Metastatic breast cancer remains an incurable disease and the median overall survival has not significantly improved over the past two decades. Aims of the present randomized phase II trial were to analyse activity and toxicity of chemotherapies with single agent or with combination regimens in previously treated patients with advanced breast cancer. Ninety-nine eligible patients were randomized to receive the following chemotherapies: Arm A - vinorelbine 30 mg/m2 i.v. weekly; Arm B - leucovorin 100 mg/m2 i.v. followed by 5-fluorouracil 370 mg/m2 i.v. days 1 --> 5, q 28 days; Arm C - mitoxantrone 12 mg/m2 i.v. only day 1 + leucovorin 100 mg/m2 i.v. followed by 5-fluorouracil 370 mg/m2 i.v. days 1 --> 3, q 28 days.

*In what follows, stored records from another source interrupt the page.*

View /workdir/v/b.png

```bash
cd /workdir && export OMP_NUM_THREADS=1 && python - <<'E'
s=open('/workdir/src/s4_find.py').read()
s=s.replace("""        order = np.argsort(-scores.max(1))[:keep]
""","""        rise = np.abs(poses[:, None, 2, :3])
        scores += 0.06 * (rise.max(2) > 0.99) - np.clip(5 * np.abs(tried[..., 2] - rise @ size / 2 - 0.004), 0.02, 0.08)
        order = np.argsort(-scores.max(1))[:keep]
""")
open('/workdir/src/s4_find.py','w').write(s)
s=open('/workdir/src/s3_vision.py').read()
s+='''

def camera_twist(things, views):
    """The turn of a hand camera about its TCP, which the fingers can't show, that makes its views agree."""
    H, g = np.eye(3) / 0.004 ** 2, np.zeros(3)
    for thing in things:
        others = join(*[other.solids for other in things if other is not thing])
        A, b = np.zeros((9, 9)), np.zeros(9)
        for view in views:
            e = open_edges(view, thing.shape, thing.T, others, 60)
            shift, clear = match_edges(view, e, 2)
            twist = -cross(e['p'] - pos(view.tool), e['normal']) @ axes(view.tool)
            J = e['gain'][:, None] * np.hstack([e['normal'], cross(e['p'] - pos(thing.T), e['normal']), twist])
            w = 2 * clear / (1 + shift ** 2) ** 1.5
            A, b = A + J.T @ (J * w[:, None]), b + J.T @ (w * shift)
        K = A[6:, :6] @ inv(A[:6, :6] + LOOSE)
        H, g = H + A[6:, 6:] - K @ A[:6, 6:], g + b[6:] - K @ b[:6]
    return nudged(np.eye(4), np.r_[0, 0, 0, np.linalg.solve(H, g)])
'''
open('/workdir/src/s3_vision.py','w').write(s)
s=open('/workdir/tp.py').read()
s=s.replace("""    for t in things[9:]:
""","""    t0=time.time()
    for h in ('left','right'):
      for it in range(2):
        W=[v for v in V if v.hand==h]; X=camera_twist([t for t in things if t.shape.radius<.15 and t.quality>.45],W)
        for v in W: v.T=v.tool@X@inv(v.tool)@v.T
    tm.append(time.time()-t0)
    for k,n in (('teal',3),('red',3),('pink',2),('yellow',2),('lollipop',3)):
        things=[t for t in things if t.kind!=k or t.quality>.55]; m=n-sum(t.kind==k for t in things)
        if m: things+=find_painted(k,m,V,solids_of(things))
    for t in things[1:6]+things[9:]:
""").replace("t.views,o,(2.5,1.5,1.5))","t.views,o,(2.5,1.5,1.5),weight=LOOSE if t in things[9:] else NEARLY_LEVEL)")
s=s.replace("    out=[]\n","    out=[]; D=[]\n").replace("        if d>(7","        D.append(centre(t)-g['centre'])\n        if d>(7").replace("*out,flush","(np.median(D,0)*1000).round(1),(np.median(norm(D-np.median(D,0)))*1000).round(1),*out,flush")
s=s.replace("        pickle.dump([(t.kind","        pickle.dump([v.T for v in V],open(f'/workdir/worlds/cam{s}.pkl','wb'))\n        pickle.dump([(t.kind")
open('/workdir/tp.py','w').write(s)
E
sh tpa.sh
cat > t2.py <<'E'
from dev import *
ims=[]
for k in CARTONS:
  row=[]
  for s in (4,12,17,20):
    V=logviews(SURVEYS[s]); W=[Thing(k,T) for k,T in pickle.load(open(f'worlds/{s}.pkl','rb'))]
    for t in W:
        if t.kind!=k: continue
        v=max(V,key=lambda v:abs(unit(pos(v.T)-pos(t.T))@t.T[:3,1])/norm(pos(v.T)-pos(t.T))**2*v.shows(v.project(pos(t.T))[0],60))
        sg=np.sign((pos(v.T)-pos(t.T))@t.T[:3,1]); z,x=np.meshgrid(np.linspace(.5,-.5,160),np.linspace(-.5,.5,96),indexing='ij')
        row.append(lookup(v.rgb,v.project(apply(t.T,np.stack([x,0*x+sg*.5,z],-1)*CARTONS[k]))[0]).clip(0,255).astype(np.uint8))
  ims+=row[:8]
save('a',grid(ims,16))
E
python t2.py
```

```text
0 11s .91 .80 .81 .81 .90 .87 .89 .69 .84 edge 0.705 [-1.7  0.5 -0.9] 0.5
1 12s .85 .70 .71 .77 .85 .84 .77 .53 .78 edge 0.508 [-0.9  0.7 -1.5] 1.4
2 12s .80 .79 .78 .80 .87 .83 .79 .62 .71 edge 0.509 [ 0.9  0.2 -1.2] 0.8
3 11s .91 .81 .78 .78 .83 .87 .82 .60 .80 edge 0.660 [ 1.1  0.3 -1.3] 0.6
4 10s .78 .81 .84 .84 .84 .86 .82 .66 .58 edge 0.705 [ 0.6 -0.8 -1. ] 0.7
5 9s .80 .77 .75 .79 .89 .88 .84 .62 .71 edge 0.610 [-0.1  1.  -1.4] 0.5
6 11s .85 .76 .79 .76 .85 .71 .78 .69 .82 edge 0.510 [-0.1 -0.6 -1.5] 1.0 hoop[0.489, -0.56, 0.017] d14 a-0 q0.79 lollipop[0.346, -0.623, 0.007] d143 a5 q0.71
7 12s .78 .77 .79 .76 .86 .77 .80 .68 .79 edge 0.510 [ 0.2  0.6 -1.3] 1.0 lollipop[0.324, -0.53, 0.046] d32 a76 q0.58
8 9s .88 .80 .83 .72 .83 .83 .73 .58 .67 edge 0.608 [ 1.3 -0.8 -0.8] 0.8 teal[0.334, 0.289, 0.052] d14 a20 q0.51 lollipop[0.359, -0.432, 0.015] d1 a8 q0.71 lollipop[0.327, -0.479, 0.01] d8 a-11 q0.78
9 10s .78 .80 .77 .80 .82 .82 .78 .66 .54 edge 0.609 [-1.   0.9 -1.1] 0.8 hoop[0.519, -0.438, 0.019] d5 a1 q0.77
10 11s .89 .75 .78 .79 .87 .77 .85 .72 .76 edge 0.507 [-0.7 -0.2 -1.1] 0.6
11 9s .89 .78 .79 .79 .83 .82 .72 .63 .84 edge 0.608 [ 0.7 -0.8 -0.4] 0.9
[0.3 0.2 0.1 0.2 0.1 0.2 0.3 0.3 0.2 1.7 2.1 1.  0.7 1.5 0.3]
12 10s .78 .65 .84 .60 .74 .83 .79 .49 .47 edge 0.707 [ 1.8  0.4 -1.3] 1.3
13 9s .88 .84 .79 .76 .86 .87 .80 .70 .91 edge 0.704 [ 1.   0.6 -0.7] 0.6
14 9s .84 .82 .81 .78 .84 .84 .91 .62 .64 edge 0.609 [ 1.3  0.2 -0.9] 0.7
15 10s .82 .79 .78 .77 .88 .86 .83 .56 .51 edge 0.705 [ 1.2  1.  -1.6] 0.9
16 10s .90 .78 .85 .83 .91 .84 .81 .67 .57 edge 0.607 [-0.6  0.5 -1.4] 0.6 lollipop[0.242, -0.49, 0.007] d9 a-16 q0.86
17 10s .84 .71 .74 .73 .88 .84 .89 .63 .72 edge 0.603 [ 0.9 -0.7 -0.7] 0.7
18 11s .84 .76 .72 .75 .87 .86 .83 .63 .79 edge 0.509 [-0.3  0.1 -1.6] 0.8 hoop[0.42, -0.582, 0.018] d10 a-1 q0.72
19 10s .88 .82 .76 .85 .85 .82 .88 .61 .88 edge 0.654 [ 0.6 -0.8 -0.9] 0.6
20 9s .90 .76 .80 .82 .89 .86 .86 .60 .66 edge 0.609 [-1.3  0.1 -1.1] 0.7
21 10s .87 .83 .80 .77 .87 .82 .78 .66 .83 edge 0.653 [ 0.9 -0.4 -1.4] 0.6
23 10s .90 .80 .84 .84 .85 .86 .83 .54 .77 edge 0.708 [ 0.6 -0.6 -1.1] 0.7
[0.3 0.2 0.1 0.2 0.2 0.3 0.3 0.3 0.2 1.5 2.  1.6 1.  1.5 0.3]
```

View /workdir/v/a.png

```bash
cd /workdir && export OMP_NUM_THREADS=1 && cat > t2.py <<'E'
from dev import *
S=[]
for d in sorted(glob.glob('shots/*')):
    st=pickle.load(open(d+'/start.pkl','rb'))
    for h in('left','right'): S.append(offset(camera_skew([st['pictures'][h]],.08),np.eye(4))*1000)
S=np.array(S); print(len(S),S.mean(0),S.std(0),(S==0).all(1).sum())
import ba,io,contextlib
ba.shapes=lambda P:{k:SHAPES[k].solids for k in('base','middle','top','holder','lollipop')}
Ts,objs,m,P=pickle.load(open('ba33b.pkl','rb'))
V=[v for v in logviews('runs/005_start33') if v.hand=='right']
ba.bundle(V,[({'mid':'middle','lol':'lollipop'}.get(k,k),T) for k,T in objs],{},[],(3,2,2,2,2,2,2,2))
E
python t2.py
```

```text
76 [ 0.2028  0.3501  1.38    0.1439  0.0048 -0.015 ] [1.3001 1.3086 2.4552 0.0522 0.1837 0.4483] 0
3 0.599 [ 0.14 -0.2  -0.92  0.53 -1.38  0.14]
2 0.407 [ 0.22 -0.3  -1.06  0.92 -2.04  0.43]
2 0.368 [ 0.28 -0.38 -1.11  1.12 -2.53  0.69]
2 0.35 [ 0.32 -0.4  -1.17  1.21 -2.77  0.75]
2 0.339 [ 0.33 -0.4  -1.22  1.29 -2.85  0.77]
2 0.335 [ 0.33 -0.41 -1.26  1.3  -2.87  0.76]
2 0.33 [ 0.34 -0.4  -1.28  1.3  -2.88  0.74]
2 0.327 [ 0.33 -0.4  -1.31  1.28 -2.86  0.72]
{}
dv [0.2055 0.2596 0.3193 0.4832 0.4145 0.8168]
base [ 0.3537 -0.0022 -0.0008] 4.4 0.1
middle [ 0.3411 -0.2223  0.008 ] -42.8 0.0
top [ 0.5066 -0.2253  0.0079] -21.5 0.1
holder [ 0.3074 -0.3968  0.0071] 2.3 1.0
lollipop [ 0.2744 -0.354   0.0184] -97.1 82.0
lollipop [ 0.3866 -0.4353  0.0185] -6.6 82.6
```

Patients characteristics are comparable in the three groups. The median number of chemotherapy courses administered was 7, 6 and 5 in arm A, B and C, respectively. Objective responses were 24%, 30% and 21% and the median duration of responses were 2, 2.5 and 5.5 months in the arm A, B and C, respectively. Median overall survivals were 9.5, 9 and 9 months in the three arms. No difference was noted comparing the survivals of responding or non responding patients. General toxicity was not mild, with 27.5% of patients experiencing WHO grade 3-4 toxicities. Our results are similar in the three groups of patients and comparable to those reported by other authors. Chemotherapy applied to patients with second or subsequent recurrence allow objective responses in a small percentage of patients. Moreover responders have a negligible prolongation of survival.

摘要

转移性乳腺癌仍然是一种无法治愈的疾病,在过去二十年中,其总体中位生存期并未显著改善。本随机II期试验的目的是分析单药化疗或联合化疗方案对先前接受过治疗的晚期乳腺癌患者的活性和毒性。99名符合条件的患者被随机分配接受以下化疗:A组——长春瑞滨30mg/m²静脉注射,每周一次;B组——亚叶酸钙100mg/m²静脉注射,随后5-氟尿嘧啶370mg/m²静脉注射,第1至5天,每28天重复一次;C组——米托蒽醌12mg/m²仅在第1天静脉注射 + 亚叶酸钙100mg/m²静脉注射,随后5-氟尿嘧啶370mg/m²静脉注射,第1至3天,每28天重复一次。三组患者的特征具有可比性。A、B和C组分别给予的化疗疗程中位数为7、6和5。客观缓解率分别为24%、30%和21%,A、B和C组的缓解持续时间中位数分别为2、2.5和5.5个月。三组的总体中位生存期分别为9.5、9和9个月。在比较缓解和未缓解患者的生存期时未发现差异。总体毒性并不轻微,27.5%的患者经历了WHO 3-4级毒性。我们在三组患者中的结果相似,并且与其他作者报道的结果相当。应用于第二次或后续复发患者的化疗仅能使一小部分患者获得客观缓解。此外,缓解者的生存期延长可忽略不计。